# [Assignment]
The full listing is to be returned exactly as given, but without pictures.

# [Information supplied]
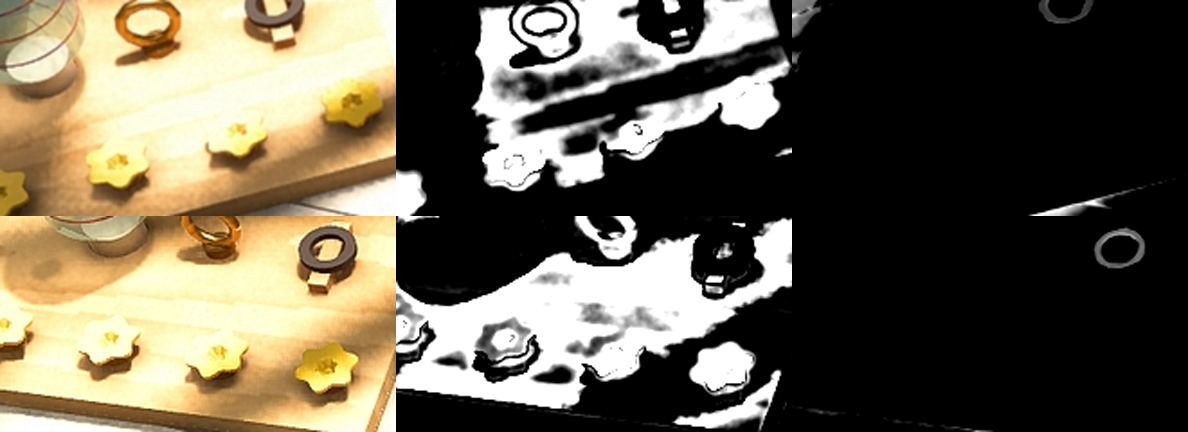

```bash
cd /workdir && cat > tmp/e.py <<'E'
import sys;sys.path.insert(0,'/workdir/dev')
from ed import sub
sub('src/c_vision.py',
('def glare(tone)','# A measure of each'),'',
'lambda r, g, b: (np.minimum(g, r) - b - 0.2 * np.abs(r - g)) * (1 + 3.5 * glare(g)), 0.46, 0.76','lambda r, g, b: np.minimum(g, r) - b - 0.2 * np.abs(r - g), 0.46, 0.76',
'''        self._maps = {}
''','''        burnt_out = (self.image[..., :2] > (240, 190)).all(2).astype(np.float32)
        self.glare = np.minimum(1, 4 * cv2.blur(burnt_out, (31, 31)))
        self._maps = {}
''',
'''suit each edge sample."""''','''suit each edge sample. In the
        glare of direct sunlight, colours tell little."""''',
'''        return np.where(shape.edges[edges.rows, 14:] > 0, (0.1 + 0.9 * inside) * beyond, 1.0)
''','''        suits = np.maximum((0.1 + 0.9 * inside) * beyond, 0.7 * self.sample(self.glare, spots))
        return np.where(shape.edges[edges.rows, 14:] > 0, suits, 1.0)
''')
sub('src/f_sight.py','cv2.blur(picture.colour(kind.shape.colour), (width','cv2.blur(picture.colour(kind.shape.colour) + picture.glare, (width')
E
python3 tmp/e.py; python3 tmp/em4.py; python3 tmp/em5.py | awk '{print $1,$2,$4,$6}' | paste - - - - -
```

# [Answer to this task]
```bash
cd /workdir && cat > tmp/e.py <<'E'
import sys;sys.path.insert(0,'/workdir/dev')
from ed import sub
sub('src/c_vision.py',
('def glare(tone)','# A measure of each'),'',
'lambda r, g, b: (np.minimum(g, r) - b - 0.2 * np.abs(r - g)) * (1 + 3.5 * glare(g)), 0.46, 0.76','lambda r, g, b: np.minimum(g, r) - b - 0.2 * np.abs(r - g), 0.46, 0.76',
'''        self._maps = {}
''','''        burnt_out = (self.image[..., :2] > (240, 190)).all(2).astype(np.float32)
        self.glare = np.minimum(1, 4 * cv2.blur(burnt_out, (31, 31)))
        self._maps = {}
''',
'''suit each edge sample."""''','''suit each edge sample. In the
        glare of direct sunlight, colours tell little."""''',
'''        return np.where(shape.edges[edges.rows, 14:] > 0, (0.1 + 0.9 * inside) * beyond, 1.0)
''','''        suits = np.maximum((0.1 + 0.9 * inside) * beyond, 0.7 * self.sample(self.glare, spots))
        return np.where(shape.edges[edges.rows, 14:] > 0, suits, 1.0)
''')
sub('src/f_sight.py','cv2.blur(picture.colour(kind.shape.colour), (width','cv2.blur(picture.colour(kind.shape.colour) + picture.glare, (width')
E
python3 tmp/e.py; python3 tmp/em4.py; python3 tmp/em5.py | awk '{print $1,$2,$4,$6}' | paste - - - - -
```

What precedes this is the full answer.